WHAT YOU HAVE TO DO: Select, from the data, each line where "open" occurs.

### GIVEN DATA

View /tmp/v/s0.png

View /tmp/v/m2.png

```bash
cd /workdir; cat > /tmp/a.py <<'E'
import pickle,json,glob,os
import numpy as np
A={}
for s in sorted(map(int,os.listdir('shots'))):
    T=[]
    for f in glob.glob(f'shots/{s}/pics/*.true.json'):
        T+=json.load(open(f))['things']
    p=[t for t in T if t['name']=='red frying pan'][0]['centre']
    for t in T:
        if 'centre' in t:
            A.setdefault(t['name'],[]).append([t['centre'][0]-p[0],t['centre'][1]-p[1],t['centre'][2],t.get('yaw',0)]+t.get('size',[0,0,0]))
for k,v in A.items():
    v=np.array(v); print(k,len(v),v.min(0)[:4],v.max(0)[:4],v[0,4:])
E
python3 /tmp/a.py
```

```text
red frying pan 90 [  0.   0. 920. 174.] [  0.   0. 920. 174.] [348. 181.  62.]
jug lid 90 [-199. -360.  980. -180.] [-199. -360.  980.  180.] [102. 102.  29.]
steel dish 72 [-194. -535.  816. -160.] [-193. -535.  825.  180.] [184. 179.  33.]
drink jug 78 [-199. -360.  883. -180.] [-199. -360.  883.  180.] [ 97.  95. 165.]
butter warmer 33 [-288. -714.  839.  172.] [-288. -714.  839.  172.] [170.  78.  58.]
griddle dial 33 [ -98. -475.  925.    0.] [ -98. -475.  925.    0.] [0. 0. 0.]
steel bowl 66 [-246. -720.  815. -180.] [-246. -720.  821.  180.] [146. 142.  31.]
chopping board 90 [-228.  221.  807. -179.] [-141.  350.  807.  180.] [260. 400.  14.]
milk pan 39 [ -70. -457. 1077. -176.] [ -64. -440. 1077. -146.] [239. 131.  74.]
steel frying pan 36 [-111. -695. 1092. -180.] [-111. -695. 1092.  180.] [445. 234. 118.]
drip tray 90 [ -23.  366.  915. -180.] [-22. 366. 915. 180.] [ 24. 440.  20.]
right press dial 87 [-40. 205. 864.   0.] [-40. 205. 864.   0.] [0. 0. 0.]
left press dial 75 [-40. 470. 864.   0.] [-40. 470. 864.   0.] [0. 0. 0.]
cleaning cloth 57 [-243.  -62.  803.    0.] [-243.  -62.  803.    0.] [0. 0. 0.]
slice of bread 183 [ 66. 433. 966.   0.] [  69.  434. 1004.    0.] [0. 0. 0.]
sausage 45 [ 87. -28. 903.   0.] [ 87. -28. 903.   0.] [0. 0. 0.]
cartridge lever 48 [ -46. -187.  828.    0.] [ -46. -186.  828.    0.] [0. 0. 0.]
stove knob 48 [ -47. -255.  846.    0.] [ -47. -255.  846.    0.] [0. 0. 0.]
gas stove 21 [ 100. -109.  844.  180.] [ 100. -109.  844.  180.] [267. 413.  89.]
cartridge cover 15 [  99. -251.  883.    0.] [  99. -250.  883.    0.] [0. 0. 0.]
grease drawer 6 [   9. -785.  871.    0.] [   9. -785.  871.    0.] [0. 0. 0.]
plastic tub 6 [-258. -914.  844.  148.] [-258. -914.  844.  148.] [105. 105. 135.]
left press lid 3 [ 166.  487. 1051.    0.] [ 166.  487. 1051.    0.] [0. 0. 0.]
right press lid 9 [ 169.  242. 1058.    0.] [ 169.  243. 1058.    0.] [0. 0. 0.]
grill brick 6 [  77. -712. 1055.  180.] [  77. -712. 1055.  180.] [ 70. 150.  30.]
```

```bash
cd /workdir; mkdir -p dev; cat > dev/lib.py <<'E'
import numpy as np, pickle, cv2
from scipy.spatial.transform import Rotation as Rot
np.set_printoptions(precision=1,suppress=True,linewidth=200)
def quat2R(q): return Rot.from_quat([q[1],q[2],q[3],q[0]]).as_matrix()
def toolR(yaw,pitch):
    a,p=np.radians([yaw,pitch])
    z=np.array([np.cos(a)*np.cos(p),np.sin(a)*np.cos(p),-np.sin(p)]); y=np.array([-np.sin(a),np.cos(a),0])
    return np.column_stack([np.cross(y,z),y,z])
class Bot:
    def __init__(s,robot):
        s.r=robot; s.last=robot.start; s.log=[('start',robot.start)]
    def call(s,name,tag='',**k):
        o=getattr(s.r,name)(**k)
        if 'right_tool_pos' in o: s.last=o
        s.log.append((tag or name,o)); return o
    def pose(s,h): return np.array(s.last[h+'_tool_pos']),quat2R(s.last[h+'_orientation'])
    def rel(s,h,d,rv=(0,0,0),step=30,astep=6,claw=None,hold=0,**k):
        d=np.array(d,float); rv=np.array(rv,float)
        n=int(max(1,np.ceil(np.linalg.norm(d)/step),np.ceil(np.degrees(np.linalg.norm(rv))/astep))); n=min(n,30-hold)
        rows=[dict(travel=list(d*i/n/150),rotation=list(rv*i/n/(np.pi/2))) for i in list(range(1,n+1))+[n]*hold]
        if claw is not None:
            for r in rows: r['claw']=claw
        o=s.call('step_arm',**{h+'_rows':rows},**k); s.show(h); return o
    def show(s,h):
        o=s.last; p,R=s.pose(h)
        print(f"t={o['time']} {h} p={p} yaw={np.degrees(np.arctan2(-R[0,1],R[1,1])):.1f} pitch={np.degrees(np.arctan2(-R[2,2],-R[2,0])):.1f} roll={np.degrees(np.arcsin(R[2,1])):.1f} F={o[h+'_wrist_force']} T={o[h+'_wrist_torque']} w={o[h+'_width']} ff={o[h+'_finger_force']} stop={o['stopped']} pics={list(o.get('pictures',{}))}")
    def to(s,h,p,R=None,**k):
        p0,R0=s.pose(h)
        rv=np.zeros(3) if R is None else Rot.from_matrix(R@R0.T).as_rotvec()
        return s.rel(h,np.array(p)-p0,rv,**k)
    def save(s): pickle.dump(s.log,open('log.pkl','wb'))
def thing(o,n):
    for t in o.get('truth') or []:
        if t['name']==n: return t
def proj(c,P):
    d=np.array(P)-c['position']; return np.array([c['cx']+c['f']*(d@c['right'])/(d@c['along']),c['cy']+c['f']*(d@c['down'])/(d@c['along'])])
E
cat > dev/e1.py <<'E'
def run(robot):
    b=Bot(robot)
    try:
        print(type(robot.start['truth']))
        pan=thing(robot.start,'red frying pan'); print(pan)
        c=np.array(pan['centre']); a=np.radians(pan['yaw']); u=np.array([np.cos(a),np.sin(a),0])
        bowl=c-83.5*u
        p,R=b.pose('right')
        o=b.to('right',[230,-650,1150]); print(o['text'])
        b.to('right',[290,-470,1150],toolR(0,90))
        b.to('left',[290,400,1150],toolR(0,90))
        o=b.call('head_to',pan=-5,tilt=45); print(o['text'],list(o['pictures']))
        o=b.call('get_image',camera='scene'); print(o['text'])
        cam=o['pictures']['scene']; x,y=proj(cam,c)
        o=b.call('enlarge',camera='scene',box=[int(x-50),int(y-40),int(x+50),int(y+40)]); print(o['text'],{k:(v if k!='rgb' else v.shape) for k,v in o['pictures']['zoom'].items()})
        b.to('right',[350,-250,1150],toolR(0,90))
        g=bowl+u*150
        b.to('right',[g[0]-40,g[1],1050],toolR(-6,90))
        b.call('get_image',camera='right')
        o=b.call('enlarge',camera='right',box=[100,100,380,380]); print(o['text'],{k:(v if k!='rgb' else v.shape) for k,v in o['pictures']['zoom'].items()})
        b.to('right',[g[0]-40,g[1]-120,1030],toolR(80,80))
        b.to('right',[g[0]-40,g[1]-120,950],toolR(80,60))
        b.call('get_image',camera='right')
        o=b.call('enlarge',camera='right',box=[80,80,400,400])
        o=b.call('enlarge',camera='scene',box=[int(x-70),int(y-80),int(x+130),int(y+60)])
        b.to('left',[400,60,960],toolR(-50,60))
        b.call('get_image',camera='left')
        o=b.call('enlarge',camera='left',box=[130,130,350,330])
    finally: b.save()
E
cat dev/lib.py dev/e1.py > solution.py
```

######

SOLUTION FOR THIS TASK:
        T+=json.load(open(f))['things']
    def save(s): pickle.dump(s.log,open('log.pkl','wb'))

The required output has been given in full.